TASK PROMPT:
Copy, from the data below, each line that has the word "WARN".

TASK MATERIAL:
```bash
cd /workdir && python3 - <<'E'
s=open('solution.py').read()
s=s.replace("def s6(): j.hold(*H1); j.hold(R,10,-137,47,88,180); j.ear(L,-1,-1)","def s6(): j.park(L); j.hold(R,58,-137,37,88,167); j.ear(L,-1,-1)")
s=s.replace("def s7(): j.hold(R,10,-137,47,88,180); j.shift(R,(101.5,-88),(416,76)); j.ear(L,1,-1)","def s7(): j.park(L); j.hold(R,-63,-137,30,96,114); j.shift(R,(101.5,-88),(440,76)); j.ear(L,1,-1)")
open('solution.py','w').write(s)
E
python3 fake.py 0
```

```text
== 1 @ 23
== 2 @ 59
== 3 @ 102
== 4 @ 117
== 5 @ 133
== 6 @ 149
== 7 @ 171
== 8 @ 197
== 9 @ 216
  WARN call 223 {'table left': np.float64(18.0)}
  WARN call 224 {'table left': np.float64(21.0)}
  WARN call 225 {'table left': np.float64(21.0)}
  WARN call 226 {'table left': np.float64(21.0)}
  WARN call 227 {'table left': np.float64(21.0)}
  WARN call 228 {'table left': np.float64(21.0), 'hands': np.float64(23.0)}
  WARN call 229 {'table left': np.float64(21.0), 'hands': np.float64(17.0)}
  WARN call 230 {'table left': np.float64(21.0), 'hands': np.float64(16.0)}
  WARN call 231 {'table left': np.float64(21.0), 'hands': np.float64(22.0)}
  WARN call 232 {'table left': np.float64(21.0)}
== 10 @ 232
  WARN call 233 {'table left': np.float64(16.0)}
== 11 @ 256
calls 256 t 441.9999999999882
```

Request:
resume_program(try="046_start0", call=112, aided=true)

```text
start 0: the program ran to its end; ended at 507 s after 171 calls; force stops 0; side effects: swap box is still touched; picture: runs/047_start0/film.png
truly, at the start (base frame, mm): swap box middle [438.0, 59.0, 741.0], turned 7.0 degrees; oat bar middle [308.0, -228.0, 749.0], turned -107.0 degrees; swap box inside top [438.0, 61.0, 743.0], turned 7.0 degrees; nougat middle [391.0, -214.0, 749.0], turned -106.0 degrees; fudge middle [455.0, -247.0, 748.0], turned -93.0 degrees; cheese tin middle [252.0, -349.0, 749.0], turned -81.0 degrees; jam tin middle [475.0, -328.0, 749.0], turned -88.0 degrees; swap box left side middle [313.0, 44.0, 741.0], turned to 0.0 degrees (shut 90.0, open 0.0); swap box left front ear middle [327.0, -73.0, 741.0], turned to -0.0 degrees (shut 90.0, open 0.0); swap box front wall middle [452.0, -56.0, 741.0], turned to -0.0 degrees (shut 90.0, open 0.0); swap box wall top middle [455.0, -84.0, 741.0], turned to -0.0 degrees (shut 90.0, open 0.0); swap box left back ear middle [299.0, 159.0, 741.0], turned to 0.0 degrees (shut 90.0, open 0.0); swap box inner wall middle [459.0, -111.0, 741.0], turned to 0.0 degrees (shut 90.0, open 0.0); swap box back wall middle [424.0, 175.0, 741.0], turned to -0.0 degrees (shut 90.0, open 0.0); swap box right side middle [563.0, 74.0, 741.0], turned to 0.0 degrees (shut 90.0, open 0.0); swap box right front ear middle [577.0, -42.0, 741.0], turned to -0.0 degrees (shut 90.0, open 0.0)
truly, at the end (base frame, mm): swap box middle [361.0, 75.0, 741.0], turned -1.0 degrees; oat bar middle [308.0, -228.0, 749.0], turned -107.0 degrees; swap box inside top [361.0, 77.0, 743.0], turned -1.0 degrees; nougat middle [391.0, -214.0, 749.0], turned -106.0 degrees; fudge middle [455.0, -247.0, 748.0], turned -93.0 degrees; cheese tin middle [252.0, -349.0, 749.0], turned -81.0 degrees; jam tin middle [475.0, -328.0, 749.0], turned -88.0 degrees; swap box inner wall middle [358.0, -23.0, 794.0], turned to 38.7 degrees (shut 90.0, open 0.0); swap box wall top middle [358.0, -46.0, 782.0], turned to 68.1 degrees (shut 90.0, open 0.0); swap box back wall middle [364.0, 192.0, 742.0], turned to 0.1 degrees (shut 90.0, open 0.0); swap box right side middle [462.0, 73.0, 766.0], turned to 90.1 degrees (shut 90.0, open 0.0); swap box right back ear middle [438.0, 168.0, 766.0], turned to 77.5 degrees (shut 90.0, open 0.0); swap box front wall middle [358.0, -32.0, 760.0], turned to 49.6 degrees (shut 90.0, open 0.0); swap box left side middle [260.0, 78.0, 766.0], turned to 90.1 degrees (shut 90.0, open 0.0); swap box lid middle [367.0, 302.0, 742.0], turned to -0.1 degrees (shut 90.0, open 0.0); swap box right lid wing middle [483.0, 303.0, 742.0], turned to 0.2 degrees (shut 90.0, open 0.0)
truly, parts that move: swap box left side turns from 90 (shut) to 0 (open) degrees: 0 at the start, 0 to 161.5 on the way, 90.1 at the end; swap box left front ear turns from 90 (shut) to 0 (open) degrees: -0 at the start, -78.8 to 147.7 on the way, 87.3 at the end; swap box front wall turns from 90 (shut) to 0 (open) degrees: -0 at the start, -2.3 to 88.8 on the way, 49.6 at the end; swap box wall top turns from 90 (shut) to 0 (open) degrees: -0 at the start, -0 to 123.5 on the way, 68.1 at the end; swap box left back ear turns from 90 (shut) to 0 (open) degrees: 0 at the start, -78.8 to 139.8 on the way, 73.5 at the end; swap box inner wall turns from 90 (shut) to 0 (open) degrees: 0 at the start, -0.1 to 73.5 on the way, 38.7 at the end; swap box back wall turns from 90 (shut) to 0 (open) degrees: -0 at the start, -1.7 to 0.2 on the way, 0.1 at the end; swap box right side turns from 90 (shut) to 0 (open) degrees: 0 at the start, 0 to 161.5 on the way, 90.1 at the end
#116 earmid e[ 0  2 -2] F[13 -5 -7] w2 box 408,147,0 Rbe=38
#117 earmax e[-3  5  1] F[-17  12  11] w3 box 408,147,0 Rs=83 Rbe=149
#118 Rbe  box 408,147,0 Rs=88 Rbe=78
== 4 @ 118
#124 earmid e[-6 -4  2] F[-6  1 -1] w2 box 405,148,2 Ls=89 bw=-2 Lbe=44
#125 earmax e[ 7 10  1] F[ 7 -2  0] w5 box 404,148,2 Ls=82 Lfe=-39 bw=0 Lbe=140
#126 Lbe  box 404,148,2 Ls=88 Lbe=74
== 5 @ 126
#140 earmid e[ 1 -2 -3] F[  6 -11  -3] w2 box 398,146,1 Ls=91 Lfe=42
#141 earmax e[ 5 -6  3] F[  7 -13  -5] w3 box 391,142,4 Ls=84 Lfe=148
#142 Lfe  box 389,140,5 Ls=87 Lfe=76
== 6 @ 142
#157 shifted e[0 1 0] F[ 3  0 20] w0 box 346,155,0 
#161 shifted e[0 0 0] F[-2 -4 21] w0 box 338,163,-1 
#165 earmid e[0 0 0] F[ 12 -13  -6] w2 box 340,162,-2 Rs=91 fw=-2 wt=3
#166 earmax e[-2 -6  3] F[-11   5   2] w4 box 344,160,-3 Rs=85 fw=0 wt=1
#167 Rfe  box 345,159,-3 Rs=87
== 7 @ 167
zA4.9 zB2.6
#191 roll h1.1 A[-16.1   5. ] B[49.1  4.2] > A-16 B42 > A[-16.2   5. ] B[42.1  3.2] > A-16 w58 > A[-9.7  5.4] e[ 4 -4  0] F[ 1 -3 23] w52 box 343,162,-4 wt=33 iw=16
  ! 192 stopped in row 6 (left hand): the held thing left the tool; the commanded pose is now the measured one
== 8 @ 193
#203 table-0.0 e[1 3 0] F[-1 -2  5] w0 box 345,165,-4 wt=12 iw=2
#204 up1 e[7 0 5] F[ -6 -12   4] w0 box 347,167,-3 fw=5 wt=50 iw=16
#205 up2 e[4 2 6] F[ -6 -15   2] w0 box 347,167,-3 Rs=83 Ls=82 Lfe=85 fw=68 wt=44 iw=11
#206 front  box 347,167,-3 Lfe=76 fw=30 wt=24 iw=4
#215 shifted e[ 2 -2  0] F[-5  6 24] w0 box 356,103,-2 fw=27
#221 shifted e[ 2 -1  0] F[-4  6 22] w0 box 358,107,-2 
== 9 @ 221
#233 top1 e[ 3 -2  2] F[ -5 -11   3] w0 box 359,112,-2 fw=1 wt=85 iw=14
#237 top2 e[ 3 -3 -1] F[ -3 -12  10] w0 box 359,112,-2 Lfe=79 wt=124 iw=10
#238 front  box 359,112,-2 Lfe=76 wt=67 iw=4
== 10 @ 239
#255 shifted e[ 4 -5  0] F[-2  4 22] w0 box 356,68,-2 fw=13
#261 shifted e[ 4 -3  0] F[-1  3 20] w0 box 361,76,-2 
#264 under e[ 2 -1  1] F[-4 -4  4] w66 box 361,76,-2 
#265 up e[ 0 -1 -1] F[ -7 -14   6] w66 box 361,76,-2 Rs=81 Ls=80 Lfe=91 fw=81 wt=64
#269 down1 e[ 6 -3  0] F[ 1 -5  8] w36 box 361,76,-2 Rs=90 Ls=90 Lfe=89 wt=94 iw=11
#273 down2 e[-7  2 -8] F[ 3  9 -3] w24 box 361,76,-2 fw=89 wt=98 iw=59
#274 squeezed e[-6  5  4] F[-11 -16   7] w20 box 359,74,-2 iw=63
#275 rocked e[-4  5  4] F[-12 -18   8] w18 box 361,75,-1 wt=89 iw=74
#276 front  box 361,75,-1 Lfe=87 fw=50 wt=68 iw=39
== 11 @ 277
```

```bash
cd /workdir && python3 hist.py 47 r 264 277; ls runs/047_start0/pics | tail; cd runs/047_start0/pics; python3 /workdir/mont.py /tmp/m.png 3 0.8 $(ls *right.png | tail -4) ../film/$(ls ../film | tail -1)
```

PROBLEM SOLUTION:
  WARN call 223 {'table left': np.float64(18.0)}
  WARN call 224 {'table left': np.float64(21.0)}
  WARN call 225 {'table left': np.float64(21.0)}
  WARN call 226 {'table left': np.float64(21.0)}
  WARN call 227 {'table left': np.float64(21.0)}
  WARN call 228 {'table left': np.float64(21.0), 'hands': np.float64(23.0)}
  WARN call 229 {'table left': np.float64(21.0), 'hands': np.float64(17.0)}
  WARN call 230 {'table left': np.float64(21.0), 'hands': np.float64(16.0)}
  WARN call 231 {'table left': np.float64(21.0), 'hands': np.float64(22.0)}
  WARN call 232 {'table left': np.float64(21.0)}
  WARN call 233 {'table left': np.float64(16.0)}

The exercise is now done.